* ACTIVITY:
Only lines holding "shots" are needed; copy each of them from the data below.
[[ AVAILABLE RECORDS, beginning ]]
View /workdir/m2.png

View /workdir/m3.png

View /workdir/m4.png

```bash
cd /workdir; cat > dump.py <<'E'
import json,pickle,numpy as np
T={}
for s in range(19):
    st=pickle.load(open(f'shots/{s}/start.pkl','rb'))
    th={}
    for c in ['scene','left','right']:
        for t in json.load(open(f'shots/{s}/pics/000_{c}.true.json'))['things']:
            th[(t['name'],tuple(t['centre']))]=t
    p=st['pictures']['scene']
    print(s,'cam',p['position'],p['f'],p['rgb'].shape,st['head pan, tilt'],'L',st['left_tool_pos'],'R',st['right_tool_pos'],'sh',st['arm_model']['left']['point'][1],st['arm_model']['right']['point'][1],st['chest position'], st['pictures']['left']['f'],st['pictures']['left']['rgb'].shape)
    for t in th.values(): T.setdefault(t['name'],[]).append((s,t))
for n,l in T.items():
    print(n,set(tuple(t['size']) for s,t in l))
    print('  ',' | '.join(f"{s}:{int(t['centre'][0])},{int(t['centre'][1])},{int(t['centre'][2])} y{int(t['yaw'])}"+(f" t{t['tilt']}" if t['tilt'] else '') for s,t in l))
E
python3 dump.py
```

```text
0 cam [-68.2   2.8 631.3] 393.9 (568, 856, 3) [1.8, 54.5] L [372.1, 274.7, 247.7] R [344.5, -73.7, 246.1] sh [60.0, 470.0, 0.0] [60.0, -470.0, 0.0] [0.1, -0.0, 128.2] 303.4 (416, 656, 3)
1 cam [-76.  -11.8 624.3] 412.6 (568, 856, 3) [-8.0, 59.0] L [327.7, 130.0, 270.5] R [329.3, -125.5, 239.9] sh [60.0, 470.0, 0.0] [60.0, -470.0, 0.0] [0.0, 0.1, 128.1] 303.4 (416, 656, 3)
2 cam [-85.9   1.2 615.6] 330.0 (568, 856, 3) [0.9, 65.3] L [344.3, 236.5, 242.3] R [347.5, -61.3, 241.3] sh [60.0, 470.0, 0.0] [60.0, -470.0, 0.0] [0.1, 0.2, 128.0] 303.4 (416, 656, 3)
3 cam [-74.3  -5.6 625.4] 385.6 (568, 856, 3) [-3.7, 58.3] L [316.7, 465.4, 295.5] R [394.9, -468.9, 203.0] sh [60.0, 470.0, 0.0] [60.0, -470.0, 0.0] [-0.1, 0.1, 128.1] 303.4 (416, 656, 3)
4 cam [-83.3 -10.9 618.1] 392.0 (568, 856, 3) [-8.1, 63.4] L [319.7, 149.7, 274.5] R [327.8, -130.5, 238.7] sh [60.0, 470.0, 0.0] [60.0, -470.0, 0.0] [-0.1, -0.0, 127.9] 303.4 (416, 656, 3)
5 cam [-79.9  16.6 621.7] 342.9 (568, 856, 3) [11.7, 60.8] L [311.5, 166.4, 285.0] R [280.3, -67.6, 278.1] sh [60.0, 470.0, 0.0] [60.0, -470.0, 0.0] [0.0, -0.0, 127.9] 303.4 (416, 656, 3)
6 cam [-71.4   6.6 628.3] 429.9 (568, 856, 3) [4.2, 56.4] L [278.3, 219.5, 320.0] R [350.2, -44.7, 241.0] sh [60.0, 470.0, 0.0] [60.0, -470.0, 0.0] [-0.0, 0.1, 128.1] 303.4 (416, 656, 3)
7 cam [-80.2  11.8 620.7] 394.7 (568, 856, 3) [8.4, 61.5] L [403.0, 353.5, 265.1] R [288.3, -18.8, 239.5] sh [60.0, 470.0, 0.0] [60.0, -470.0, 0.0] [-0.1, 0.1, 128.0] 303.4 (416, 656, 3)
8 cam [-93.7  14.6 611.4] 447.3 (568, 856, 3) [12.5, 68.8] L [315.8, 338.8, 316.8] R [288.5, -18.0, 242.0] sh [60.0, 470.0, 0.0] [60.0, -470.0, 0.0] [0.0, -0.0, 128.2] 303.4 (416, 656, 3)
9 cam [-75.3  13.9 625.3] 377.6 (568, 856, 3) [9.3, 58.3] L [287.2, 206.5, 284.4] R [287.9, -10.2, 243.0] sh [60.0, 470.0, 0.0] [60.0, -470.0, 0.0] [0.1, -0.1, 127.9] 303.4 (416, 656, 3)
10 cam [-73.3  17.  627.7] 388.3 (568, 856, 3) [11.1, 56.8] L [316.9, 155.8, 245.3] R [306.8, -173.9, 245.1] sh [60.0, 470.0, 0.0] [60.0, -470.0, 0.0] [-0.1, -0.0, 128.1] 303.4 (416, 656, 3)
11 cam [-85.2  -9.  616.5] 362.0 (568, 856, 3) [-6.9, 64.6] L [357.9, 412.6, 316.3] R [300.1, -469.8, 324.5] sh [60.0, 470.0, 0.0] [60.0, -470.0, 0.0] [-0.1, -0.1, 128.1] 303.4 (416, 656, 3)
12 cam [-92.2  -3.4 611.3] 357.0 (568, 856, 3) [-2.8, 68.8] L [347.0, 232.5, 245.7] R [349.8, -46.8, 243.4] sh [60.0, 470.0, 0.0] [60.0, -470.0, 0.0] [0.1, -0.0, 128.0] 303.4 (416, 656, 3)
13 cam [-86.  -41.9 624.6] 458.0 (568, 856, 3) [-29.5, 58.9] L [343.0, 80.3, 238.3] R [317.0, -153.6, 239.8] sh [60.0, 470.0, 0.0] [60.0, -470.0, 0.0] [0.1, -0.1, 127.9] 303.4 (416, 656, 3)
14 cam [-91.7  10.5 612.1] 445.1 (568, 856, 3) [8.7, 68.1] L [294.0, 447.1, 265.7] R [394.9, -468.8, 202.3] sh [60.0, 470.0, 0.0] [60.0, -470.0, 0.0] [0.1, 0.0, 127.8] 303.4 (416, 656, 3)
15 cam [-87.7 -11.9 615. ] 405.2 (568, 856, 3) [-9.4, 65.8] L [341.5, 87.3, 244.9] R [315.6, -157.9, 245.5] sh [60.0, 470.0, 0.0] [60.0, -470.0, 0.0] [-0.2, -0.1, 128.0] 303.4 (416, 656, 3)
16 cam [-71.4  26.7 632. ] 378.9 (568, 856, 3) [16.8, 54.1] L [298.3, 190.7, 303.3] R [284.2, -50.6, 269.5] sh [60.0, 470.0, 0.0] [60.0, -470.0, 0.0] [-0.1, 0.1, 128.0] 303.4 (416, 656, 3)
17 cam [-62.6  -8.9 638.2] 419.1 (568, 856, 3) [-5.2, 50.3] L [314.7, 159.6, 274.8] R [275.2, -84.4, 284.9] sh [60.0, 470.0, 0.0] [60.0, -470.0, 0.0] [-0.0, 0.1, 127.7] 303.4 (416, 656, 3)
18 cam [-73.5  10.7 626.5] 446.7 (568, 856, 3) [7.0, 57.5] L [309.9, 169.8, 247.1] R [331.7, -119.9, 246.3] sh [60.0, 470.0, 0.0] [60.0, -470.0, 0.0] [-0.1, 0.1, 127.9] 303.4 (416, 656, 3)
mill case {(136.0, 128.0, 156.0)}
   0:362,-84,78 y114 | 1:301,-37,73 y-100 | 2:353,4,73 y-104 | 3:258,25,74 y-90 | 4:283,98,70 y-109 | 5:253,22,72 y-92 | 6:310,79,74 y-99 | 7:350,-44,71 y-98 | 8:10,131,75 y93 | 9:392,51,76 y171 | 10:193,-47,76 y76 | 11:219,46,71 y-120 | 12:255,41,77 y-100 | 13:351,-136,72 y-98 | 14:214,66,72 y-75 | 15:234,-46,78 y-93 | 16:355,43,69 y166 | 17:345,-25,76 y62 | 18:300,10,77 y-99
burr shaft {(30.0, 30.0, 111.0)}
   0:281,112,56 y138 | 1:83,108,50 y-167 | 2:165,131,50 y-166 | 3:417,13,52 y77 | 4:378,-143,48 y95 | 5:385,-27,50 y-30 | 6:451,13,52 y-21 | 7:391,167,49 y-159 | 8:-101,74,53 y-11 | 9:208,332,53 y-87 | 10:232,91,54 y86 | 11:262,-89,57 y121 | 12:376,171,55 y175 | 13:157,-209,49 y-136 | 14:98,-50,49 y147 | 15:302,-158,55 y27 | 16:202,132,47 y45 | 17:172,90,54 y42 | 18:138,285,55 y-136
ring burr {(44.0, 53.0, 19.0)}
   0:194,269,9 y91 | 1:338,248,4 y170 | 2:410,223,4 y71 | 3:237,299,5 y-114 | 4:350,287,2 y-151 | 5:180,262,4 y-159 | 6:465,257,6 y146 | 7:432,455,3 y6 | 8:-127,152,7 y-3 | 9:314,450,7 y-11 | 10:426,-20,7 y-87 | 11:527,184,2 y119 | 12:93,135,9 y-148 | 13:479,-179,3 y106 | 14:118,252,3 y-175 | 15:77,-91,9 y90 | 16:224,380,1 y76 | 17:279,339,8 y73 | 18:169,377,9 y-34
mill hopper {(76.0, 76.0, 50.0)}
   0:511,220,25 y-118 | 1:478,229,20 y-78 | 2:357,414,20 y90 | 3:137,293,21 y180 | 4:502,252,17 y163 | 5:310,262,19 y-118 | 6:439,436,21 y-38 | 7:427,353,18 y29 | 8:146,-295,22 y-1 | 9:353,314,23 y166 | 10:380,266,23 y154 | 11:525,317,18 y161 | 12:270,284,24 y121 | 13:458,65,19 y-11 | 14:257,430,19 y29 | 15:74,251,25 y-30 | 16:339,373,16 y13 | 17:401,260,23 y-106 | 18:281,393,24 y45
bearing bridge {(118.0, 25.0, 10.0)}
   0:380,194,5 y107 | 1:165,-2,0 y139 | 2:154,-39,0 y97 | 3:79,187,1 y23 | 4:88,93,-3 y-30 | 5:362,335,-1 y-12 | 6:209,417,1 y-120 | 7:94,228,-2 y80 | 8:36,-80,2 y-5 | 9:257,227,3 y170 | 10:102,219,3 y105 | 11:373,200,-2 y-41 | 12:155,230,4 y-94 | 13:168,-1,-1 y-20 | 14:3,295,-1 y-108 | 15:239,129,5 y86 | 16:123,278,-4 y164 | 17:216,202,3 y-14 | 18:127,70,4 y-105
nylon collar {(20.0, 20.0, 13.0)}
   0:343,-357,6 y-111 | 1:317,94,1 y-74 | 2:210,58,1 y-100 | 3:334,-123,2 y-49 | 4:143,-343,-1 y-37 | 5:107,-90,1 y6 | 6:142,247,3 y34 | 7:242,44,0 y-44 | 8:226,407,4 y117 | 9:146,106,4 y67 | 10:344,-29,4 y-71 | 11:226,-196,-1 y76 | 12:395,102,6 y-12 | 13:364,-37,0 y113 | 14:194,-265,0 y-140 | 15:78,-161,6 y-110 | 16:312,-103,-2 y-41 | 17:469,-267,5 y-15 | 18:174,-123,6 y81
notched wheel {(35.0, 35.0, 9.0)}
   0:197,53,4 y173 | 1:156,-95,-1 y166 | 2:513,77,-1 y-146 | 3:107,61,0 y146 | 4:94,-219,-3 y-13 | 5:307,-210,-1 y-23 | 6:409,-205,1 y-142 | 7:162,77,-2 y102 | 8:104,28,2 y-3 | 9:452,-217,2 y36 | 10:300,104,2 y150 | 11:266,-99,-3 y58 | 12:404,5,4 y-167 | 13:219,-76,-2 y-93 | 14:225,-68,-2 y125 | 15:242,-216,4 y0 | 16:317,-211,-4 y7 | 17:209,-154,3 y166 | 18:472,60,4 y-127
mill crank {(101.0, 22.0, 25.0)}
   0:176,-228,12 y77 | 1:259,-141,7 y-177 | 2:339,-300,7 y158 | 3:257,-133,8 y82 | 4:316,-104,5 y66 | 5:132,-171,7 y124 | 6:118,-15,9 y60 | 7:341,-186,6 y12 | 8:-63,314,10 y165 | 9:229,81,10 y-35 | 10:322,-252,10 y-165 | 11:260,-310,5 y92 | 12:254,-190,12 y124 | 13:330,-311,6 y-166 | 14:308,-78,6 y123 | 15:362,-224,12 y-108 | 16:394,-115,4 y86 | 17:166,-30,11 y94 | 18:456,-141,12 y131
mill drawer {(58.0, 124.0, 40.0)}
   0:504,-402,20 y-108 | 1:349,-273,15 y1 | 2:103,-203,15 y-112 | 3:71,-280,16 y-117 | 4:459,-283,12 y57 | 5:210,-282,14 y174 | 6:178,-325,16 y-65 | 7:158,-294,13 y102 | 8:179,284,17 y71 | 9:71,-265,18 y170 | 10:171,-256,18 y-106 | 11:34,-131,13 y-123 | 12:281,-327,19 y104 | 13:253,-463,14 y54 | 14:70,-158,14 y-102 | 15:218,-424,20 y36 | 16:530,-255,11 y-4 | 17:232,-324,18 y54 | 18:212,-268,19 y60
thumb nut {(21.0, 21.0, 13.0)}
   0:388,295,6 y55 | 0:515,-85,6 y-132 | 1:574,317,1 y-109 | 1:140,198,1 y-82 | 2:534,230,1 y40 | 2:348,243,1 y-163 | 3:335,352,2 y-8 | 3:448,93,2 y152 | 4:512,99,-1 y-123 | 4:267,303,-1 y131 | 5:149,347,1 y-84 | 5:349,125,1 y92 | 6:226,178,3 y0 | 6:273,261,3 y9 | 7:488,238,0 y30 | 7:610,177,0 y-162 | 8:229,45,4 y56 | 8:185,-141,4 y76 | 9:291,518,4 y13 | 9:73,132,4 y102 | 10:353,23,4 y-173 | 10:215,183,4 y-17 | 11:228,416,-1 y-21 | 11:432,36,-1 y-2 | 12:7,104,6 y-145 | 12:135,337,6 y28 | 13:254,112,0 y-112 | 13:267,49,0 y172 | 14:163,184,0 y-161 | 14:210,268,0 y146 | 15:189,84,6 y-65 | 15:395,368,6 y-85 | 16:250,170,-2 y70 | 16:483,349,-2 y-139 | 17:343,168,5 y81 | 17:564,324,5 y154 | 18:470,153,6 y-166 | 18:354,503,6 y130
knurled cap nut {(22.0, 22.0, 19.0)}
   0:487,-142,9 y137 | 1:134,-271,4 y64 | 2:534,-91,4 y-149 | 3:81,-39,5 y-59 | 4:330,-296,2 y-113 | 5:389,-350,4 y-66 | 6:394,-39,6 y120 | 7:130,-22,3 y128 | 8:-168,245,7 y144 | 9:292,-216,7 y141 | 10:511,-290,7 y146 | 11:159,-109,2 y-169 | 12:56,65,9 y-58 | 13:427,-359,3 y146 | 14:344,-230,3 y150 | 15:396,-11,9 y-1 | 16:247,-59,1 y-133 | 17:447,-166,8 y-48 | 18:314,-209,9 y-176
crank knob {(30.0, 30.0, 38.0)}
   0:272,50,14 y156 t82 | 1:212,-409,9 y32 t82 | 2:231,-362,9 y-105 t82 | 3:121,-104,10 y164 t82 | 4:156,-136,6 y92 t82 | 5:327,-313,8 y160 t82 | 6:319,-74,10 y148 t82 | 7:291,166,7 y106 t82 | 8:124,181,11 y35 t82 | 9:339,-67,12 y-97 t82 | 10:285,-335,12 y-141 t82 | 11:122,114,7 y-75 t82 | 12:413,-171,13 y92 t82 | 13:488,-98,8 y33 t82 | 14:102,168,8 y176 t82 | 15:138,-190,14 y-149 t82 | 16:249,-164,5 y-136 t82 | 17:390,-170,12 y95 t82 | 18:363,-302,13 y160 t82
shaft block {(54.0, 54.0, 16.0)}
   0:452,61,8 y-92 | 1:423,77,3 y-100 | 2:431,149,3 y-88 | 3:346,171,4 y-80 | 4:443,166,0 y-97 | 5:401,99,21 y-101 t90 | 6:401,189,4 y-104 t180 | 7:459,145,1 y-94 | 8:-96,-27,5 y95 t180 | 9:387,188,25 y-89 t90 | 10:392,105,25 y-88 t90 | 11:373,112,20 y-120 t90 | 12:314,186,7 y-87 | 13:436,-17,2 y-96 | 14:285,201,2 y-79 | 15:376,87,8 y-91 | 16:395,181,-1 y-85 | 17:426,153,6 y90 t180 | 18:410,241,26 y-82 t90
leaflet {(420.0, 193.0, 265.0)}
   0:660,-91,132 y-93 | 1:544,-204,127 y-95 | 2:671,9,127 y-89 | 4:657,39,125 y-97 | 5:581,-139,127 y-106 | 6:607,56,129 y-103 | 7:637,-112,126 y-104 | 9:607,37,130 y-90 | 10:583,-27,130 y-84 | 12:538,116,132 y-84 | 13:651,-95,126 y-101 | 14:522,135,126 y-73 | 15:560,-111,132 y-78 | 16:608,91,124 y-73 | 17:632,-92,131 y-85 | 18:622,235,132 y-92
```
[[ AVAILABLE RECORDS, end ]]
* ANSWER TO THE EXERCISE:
    st=pickle.load(open(f'shots/{s}/start.pkl','rb'))
        for t in json.load(open(f'shots/{s}/pics/000_{c}.true.json'))['things']:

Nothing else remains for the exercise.